Ten Damme grew up in the rural village of Roden, close to the university town Groningen, where she studied Dutch for a while. However she switched to the Amsterdam Theatre School for stage, film, cabaret and musical actors. After spending a great deal of time in Germany, Ten Damme returned to Amsterdam, where she lives on a houseboat.

==Acting==
After a few small Dutch TV roles, Ten Damme made her film debut starring in the 1991 short film The Tears of Maria Machita by director Paul Ruven, and was nominated for a Golden Calf movie award. Since then Ten Damme has consistently worked in TV and film – mostly in Dutch and German, and mostly in supporting roles and guest parts. Examples are recurring parts in Dutch comedy series We zijn weer thuis (1993) and Jiskefet (1995–1997), and appearing in 25 episodes of lawyer drama Pleidooi (1993–1995). Further movie parts included The Little Blonde, Dead (1993), No Trains No Planes (1999), Full Moon Party (2002) and Interview (2003), directed by Theo van Gogh. In 2000 Ten Damme played an English language leading role in Irish film drama Conamara.

In 2013 she featured in the World War II theatre comedy To Be or Not to Be, based on the Ernst Lubitsch film of the same name alongside Waldemar Torenstra, Raoul Heertje, Frank Lammers and others.

==Music and artistry==
Ellen ten Damme has released five studio albums and one live CD. The first three: Kill Your Darlings (1995), I Am Here (2001) and Impossible Girl (2007) are in English. The next two albums: Durf jij (2011) and Het Regende Zon (2012) are in Dutch.

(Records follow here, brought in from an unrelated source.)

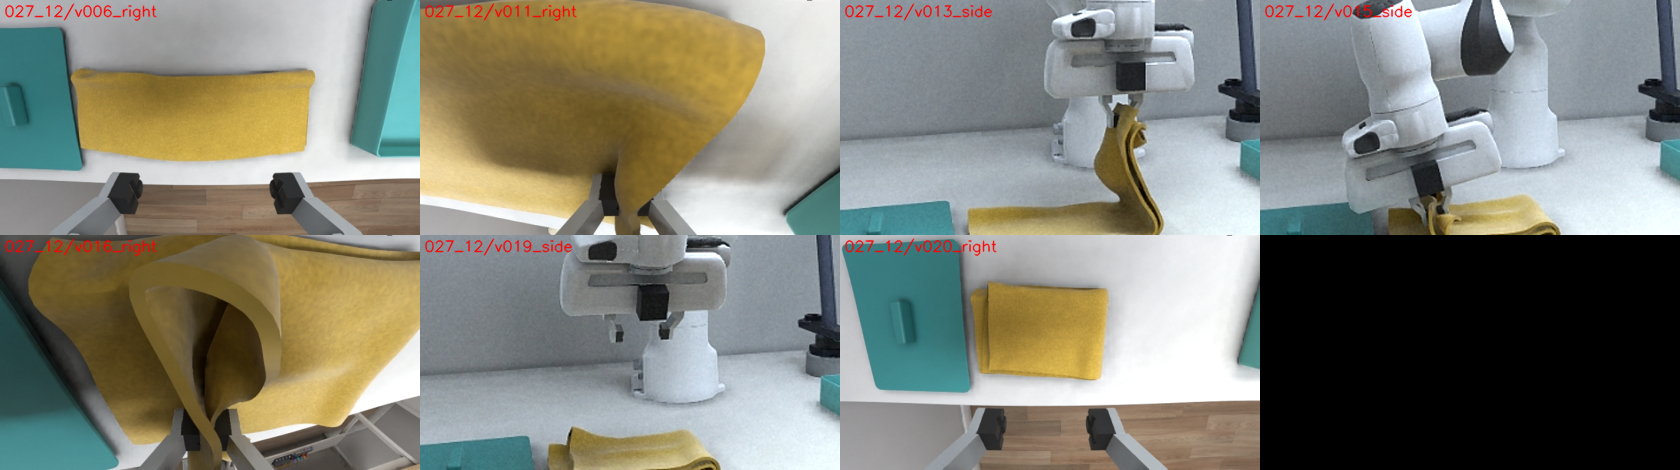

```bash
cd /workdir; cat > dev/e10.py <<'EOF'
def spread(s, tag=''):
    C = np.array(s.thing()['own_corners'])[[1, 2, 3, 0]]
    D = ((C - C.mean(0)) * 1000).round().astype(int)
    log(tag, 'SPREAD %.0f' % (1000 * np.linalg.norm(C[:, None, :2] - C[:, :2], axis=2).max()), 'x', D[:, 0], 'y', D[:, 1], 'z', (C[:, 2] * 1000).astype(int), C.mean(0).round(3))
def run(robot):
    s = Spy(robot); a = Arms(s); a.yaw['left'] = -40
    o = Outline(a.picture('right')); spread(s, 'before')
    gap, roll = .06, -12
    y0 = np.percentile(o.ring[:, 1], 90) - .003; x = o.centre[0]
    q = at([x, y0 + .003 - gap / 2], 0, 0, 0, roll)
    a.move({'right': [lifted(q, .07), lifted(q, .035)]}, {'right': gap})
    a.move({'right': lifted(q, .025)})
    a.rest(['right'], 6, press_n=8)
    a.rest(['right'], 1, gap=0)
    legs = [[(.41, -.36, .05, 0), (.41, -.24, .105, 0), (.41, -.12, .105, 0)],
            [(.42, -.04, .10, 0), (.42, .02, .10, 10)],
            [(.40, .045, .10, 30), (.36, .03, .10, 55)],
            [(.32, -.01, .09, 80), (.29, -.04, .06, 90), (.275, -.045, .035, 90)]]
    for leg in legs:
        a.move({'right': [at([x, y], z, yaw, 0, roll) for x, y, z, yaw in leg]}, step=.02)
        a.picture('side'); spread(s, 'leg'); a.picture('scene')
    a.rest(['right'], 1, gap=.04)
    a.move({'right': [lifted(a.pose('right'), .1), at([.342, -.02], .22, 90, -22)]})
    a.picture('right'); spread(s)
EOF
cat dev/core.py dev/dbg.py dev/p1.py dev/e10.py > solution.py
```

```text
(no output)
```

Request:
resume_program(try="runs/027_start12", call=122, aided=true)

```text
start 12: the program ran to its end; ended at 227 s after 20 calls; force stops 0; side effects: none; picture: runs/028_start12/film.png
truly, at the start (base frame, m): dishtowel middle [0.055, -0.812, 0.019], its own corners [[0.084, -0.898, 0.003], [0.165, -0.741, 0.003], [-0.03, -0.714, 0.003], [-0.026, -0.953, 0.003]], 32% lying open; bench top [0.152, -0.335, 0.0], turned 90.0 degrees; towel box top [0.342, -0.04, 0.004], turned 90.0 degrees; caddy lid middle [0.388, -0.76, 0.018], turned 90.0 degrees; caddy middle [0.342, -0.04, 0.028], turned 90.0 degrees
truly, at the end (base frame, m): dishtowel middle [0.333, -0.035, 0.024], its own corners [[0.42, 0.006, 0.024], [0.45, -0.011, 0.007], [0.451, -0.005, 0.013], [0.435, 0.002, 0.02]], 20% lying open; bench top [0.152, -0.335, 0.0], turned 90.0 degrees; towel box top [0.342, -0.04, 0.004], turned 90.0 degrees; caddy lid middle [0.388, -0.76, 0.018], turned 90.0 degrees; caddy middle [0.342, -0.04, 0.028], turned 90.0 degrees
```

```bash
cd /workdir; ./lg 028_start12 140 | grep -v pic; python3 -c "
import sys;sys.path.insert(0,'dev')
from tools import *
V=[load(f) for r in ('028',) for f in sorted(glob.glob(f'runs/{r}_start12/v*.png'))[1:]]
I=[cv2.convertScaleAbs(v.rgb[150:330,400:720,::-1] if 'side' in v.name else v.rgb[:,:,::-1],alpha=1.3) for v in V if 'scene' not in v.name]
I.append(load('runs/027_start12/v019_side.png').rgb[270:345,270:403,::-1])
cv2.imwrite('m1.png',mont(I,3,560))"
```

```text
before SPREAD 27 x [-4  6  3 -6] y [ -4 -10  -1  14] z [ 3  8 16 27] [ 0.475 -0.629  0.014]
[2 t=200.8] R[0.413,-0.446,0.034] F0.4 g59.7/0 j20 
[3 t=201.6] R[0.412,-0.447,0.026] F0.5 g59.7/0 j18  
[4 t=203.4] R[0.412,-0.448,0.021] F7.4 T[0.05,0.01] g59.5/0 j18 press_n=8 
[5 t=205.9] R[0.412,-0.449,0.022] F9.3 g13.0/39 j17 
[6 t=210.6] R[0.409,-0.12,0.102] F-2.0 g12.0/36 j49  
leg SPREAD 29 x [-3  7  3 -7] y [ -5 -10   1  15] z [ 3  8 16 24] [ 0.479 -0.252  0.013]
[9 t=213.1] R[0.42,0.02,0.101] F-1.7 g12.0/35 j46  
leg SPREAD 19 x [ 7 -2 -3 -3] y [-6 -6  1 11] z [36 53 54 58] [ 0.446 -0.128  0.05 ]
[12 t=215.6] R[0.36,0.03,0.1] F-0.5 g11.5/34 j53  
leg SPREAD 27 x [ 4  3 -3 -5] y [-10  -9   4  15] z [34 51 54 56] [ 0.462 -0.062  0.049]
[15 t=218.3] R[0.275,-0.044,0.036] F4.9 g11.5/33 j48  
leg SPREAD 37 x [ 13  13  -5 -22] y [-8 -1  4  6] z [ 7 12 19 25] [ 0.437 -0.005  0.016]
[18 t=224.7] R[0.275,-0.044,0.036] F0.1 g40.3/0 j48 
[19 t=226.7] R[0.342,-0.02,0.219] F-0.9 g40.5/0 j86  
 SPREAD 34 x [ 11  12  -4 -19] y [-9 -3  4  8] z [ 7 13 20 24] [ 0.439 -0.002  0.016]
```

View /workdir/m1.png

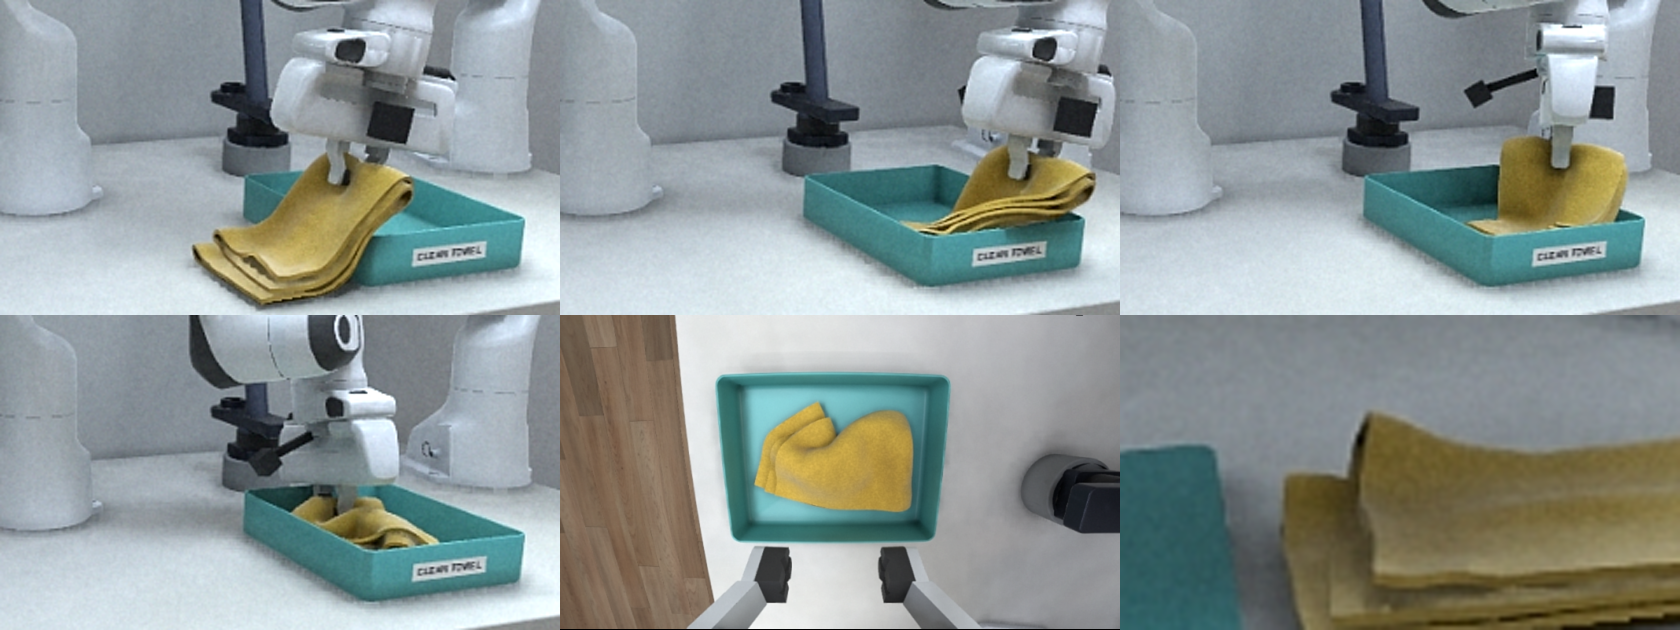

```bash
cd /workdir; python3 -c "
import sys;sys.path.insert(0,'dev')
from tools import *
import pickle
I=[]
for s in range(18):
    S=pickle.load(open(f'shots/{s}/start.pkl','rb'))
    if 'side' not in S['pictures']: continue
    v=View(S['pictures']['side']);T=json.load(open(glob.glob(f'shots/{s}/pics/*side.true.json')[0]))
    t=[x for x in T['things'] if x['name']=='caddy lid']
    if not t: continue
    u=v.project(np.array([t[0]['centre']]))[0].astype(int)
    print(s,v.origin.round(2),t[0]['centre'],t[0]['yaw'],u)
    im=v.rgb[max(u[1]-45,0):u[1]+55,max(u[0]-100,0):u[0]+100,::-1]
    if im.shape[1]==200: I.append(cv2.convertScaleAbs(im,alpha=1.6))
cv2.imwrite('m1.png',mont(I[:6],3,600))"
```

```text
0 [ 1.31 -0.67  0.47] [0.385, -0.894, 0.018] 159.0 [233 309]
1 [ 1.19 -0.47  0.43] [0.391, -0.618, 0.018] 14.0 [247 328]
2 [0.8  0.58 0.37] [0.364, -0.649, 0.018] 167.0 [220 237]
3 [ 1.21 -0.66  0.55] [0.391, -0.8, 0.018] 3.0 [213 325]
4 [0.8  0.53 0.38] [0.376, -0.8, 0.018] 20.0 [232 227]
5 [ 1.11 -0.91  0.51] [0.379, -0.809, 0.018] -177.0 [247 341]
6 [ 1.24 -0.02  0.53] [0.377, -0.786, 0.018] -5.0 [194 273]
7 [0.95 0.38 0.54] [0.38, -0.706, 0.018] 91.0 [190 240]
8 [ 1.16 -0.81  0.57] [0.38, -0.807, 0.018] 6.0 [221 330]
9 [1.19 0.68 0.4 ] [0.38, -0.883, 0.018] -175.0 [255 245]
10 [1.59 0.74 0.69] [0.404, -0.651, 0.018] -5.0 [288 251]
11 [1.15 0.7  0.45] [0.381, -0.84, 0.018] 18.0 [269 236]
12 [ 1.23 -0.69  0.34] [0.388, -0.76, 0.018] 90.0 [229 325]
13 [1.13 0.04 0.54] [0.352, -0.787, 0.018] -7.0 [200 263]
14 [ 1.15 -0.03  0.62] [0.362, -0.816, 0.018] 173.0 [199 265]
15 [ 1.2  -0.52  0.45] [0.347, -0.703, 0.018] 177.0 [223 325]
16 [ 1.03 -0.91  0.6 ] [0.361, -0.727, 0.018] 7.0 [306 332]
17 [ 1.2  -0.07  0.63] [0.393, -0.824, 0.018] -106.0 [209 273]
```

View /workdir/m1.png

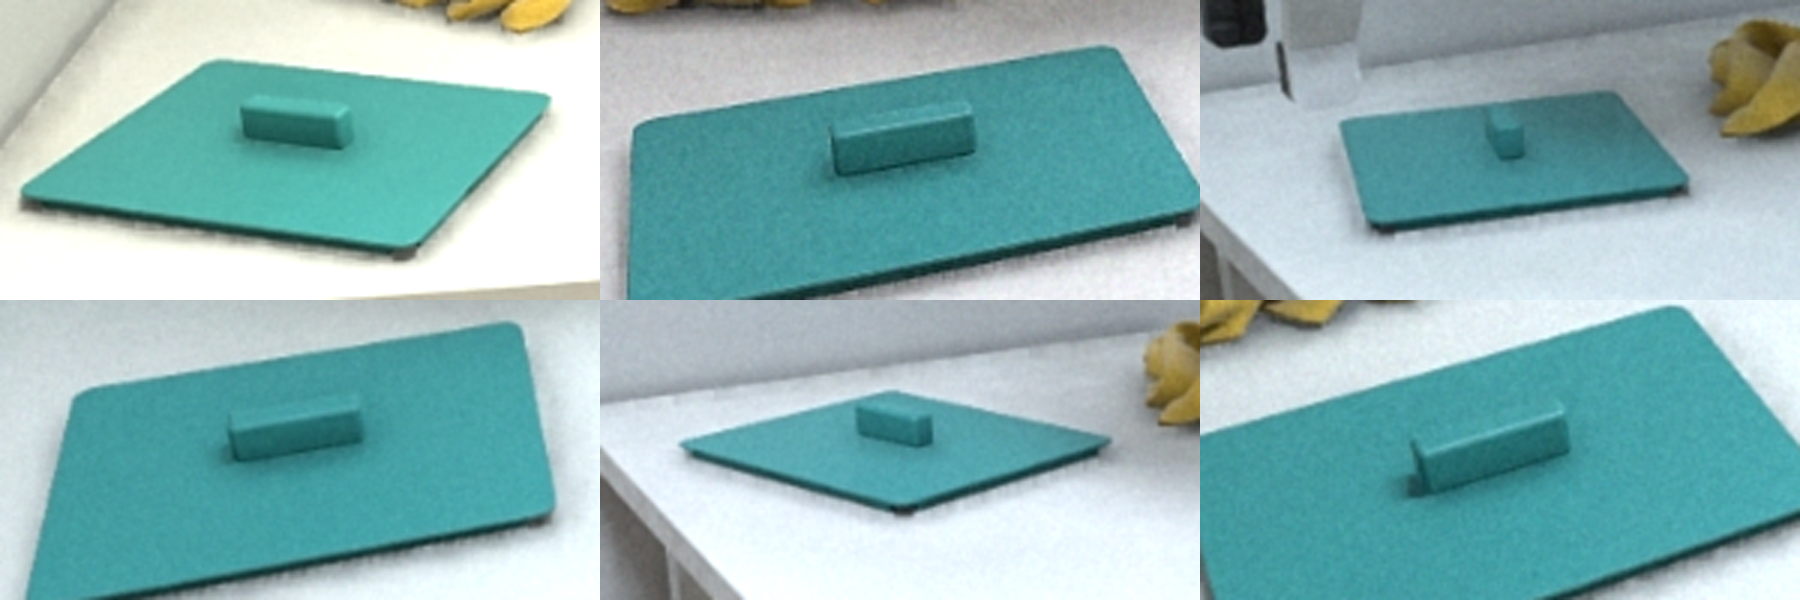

Her latest CD, Berlin (2014) is a live cut of a German language concert at the Royal Dutch Concertgebouw.

In 1996–1997, ten Damme joined new wave band Soviet Sex which featured painter/photographer Peter Klashorst. In 2003–2004, she accompanied German rock musician Udo Lindenberg on the tour for his album Atlantic Affairs. In 2005, she competed to represent Germany in the annual Eurovision Song Contest, singing "Plattgefickt", a provocative anti-war protest song written by Lindenberg.

Guitarist Robin Berlijn (who has played with Sam Lapides and Shannon Lyon) has recorded and performed with her for many years.

She has recorded songs that appear on movie soundtracks such as Casper: A Spirited Beginning and Turbo: A Power Rangers Movie. Dutch avant garde filmmaker Cyrus Frisch directed her music video "Stay".